Yeah, I could have killed Jerry with no compunctions.

chuck

It is easy enough, I suppose, to underestimate the intelligence of a man who sells pot next to a dumpster behind the Choose'n'Save, especially for someone like Glen, who thinks himself a sharpy in the vein of a Hugh Hefner or a Warren Beatty or a Gary Hart. You know the kind I mean. When he sees a woman that pleases his eye he sets that eye on her until his filthy ends are met, then he loses interest in that particular lady who no doubt is or was the most precious flower of another. He did this to my own precious flower six years ago, when my girlfriend Gretchen was facing a charge of possession with intent to distribute.

Marijuana.
Cannabis sativa
. I was a slave to it as much as to her at that time; the fact that she had an ounce and a half of it on her person upon her arrest was strictly due to my own baleful influence. Enter, in the outward guise of savior, my friend (I thought) Glen, hotshot attorney and drinking buddy, occasional purchaser of my wares. He worked the case without recompense, for which I was grateful.

Then, six months later, Gretchen and I were going at it hammer and tongs over her little dachshund Tami's tendency to shit in my loafers—I did hate that awful farting bitch something fierce—when she pulled out the big rhetorical guns and announced that yes, in fact, Glen had charged a fee, and that it had involved her mouth and his organs of regeneration. I threw her and Tami out. Ever since I have been waiting for the moment (never really believing it would come) when I might pay Glen back for his perfidy.

torie

Jerry keeps a couple of grand in cash taped to the underside of his sock drawer, which is stupid. Right? Isn't that stupid? That's the kind of guy Jerry is. Smart and stupid both, sometimes in the same sentence.

glen

The woman was a mess and she smelled like chicken soup and swamp water, but she was the first human female in close to a year who'd consented to lay with me free of charge and I wasn't about to fuck that up, especially when she looked ready to fly the coop on Jerry. It cost me the last of my meager stash to get her out to the Lexus, where I explained to her about the five hundred dollars and the cold medicine. She didn't have it, she told me, and she pointed out that if we borrowed the money from Jerry unawares we wouldn't owe anything, either in terms of cash or product.
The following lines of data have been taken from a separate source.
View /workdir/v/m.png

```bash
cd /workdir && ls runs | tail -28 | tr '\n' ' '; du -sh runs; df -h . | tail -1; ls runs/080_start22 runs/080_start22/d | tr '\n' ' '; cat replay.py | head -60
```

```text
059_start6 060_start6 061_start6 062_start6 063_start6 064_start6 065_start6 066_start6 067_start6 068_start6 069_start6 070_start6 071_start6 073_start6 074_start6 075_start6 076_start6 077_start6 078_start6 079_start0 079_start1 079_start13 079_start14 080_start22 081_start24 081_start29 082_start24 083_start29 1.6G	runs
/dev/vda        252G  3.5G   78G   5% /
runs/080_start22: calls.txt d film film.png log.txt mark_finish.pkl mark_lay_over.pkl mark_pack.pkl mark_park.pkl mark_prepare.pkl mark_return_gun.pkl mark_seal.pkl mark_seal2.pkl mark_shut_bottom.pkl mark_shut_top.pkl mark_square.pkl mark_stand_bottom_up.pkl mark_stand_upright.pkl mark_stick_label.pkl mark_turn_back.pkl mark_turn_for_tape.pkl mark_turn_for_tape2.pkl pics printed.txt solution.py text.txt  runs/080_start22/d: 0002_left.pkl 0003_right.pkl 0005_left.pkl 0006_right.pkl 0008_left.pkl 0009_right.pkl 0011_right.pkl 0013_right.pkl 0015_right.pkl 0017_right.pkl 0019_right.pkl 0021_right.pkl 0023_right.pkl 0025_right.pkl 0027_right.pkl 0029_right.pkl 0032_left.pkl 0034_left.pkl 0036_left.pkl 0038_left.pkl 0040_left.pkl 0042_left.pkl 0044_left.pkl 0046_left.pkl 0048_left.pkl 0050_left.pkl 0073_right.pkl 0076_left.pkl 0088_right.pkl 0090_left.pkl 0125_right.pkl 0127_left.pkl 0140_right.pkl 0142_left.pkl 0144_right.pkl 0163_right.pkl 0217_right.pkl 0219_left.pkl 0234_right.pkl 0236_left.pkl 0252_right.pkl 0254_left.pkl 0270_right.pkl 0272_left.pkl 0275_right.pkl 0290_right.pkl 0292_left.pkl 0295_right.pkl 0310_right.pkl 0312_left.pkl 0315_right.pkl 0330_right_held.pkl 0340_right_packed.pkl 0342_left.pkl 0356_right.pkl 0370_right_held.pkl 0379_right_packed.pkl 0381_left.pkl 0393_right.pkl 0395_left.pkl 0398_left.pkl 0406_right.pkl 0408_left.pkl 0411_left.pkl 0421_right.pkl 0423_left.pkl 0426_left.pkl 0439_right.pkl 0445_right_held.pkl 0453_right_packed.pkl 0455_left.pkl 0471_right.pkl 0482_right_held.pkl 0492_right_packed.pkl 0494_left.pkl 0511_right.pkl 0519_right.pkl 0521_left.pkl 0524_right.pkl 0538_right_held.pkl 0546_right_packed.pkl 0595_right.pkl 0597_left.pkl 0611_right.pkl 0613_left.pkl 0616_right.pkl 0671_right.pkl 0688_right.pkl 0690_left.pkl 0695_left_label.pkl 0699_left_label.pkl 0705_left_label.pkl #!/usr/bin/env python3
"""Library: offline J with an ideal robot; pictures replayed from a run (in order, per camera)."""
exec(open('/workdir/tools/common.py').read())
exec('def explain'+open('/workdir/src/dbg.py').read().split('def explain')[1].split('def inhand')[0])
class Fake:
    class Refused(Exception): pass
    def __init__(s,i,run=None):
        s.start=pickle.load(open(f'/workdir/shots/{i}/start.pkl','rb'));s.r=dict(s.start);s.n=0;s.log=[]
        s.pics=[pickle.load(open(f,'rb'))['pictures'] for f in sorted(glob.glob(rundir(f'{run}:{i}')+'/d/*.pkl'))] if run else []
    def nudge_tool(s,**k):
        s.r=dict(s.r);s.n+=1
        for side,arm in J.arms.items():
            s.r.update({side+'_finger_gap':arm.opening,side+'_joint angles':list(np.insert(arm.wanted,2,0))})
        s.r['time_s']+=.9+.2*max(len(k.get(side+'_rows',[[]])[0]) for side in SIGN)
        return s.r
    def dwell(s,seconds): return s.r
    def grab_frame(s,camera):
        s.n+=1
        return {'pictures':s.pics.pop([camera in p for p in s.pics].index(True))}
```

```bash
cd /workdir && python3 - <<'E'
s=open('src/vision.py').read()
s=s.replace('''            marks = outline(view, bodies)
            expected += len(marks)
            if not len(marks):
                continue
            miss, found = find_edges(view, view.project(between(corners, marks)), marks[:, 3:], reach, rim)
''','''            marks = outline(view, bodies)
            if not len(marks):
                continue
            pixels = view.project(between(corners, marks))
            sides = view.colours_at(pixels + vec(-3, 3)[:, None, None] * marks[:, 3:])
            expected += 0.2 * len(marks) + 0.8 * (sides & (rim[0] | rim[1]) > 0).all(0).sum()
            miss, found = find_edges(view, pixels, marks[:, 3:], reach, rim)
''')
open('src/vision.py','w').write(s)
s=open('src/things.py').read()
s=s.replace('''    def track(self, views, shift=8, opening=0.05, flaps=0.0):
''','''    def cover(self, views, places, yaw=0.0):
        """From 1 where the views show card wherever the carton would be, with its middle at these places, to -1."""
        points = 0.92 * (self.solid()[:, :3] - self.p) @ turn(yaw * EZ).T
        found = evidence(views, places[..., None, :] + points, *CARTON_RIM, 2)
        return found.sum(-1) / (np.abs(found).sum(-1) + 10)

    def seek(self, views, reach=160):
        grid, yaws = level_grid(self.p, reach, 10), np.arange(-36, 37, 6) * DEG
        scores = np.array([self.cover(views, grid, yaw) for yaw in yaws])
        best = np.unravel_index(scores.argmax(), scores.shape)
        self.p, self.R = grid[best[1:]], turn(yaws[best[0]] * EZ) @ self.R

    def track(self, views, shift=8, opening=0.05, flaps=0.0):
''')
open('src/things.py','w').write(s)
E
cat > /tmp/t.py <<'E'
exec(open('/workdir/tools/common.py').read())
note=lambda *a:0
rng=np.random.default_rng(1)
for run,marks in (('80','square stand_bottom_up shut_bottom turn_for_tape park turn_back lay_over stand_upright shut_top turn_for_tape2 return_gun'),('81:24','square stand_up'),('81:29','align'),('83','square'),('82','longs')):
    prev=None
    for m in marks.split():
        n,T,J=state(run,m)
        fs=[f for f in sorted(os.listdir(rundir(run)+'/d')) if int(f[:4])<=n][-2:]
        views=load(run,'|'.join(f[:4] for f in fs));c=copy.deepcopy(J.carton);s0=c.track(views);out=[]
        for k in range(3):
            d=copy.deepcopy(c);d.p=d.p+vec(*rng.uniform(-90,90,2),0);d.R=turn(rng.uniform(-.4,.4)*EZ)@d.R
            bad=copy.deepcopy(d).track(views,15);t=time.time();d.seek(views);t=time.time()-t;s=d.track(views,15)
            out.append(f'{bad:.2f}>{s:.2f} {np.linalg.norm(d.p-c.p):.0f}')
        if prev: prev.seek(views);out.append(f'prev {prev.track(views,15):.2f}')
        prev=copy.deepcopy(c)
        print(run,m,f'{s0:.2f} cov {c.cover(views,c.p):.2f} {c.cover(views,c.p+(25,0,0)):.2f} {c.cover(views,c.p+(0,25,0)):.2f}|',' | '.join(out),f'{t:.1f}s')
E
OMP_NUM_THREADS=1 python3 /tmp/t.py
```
“I like the way you think,” I told her, although what I saw in her was less thought than a kind of low animal cunning, a hillbilly slyness that made the betrayal of her boss and lover as natural and uncomplicated as switching brands of toothpaste.

We were driving out on Hydraulic headed for a supermarket. It was closed at that hour but the security guard let Chuck do some business out behind the dumpsters in return for modest monetary and pharmaceutical compensation. I'd known Chuck for twenty years, and despite a reckless and fearless way of doing business, he'd never been in any major trouble. A lack of guile and considerable personal charm had gotten him out of many a scrape, and a lack of ambition had kept him out of the bigger leagues where he probably would have gotten himself killed.